First, express all terms with base 2: - Imagemakers

Understanding the Context

What is Base 2 (Binary)?

Base 2 is a positional numeral system where each digit represents a power of 2. Every digit (called a bit, short for binary digit) holds a value of 2⁰, 2¹, 2², 2³, and so on, from right to left.
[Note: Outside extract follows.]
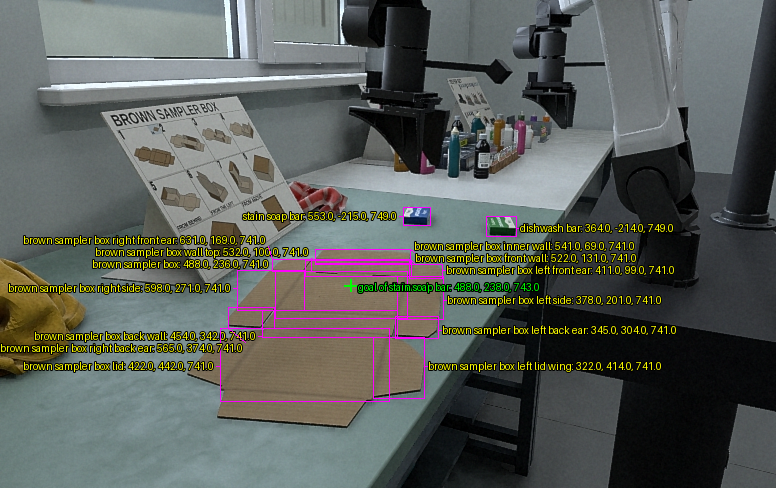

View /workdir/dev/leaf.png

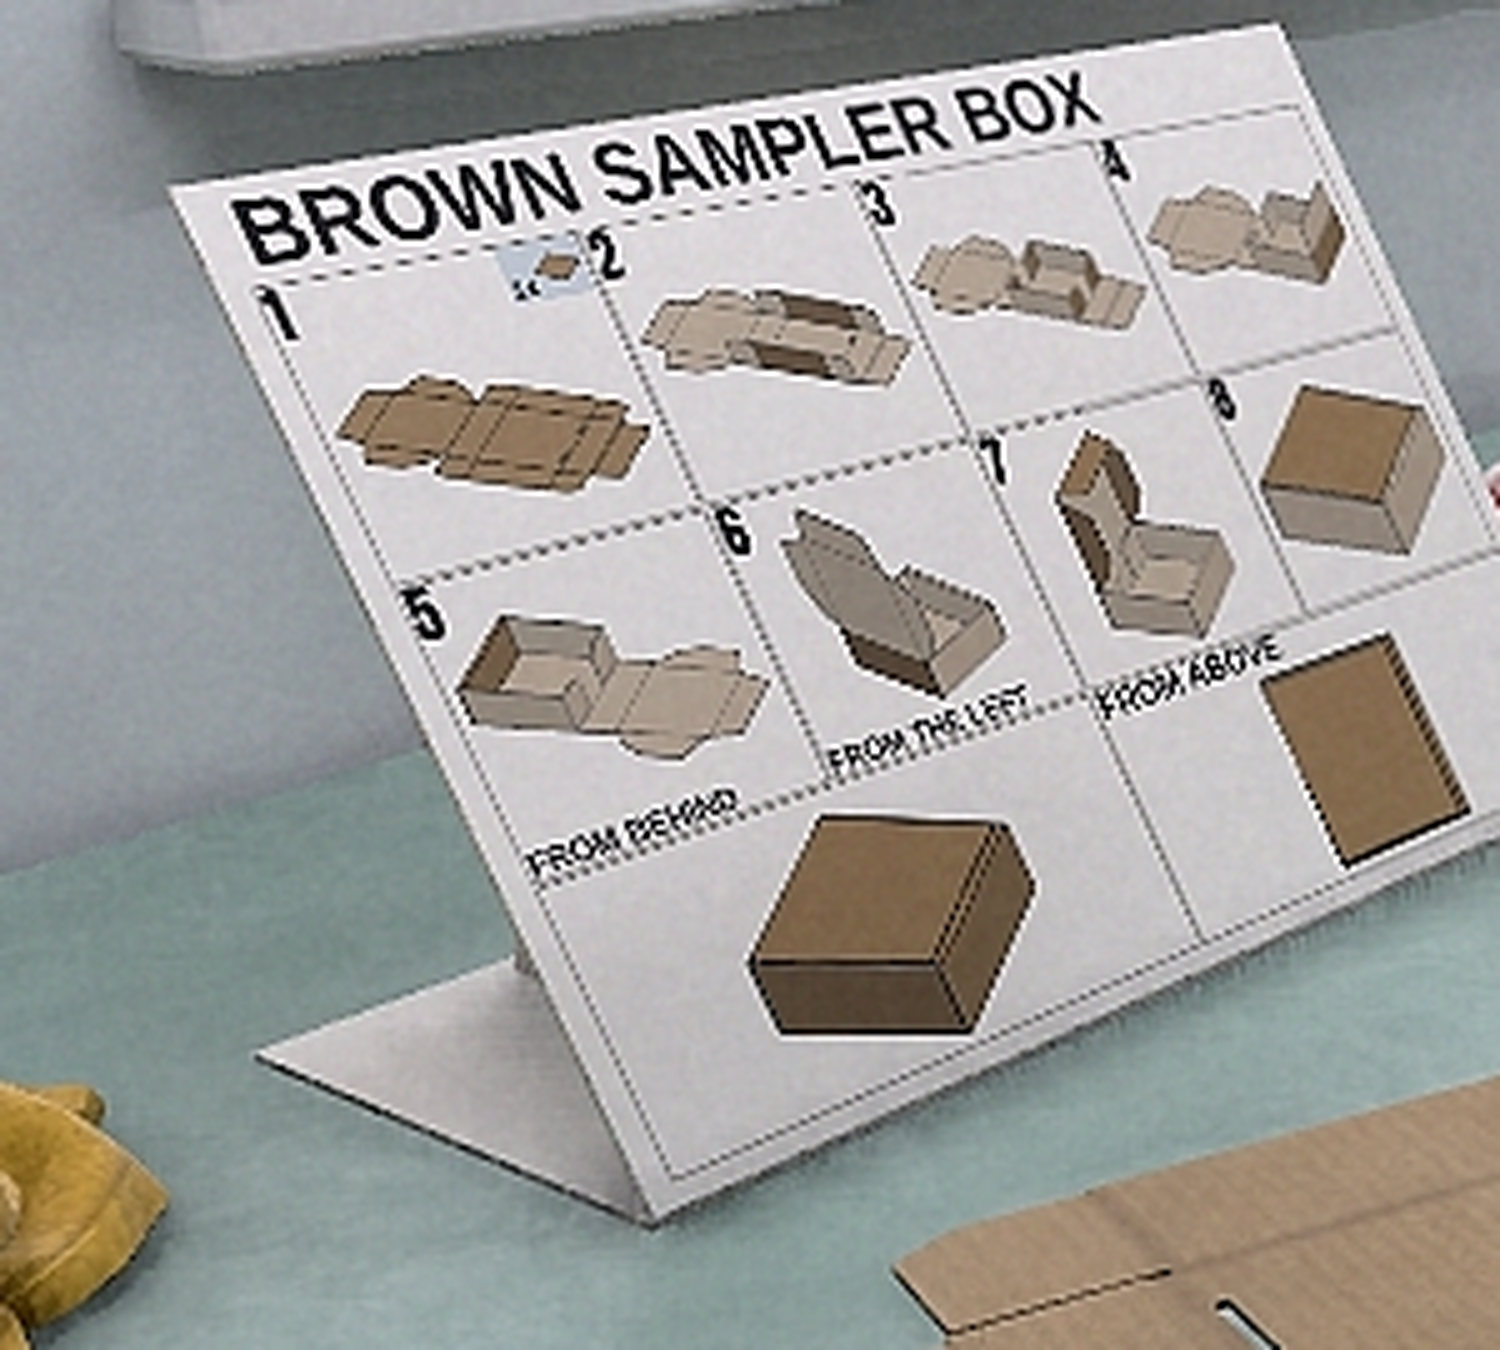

For example:

• The binary number 0 = 0 × 2⁰ = 0
  
• 1 = 1 × 2⁰ = 1
  
• 10 (binary) = 1 × 2¹ + 0 × 2⁰ = 2 + 0 = 2 (in base 10)
  
• 11 = 1 × 2¹ + 1 × 2⁰ = 2 + 1 = 3
  
• 100 = 1 × 2² + 0 × 2¹ + 0 × 2⁰ = 4 + 0 + 0 = 4

This simple yet powerful system mirrors how transistors in computer circuits represent two states: “on” (1) and “off” (0), enabling the logic that drives processors, memory, and all digital devices.

Key Insights

Key Binary Terms in Base 2

Understanding these base 2 concepts is essential across computer science, engineering, and digital design:

1. Bit
   The smallest unit of data in computing, a single binary digit. It represents one binary value (0 or 1), forming the foundation of all digital information.

2. Byte
   A group of 8 bits, commonly used to encode characters, numbers, or other data. One byte equals 2⁸ = 256 possible combinations, enabling representation of uppercase letters, lowercase letters, digits, and control characters.

Final Thoughts

3. Binary Digit (Bit) States
   Each bit is either a 0 or 1. In digital circuits, these states represent logical values:
   

   • 0 = False, Low, Off
     
   • 1 = True, High, On

4. Half-Adic and Full-Adic Measurement
   

   • Half-adic systems count binary numbers where only the least significant bit (rightmost) is considered.
     
   • Full-adic extend this to full binary number evaluation, crucial in arithmetic logic units (ALUs).

5. Binary Operations
   Fundamental logical and arithmetic operations include:
   

   • AND: Outputs 1 only if both inputs are 1.
     
   • OR: Outputs 1 if at least one input is 1.
     
   • NOT: Inverts all bits (0 → 1, 1 → 0).
     
   • XOR: Outputs 1 only if inputs differ.
     These operations are the building blocks of digital logic circuits.

6. Two’s Complement
   The standard method for representing signed integers in binary. It allows computers to perform arithmetic and comparisons efficiently, encoding both positive and negative numbers.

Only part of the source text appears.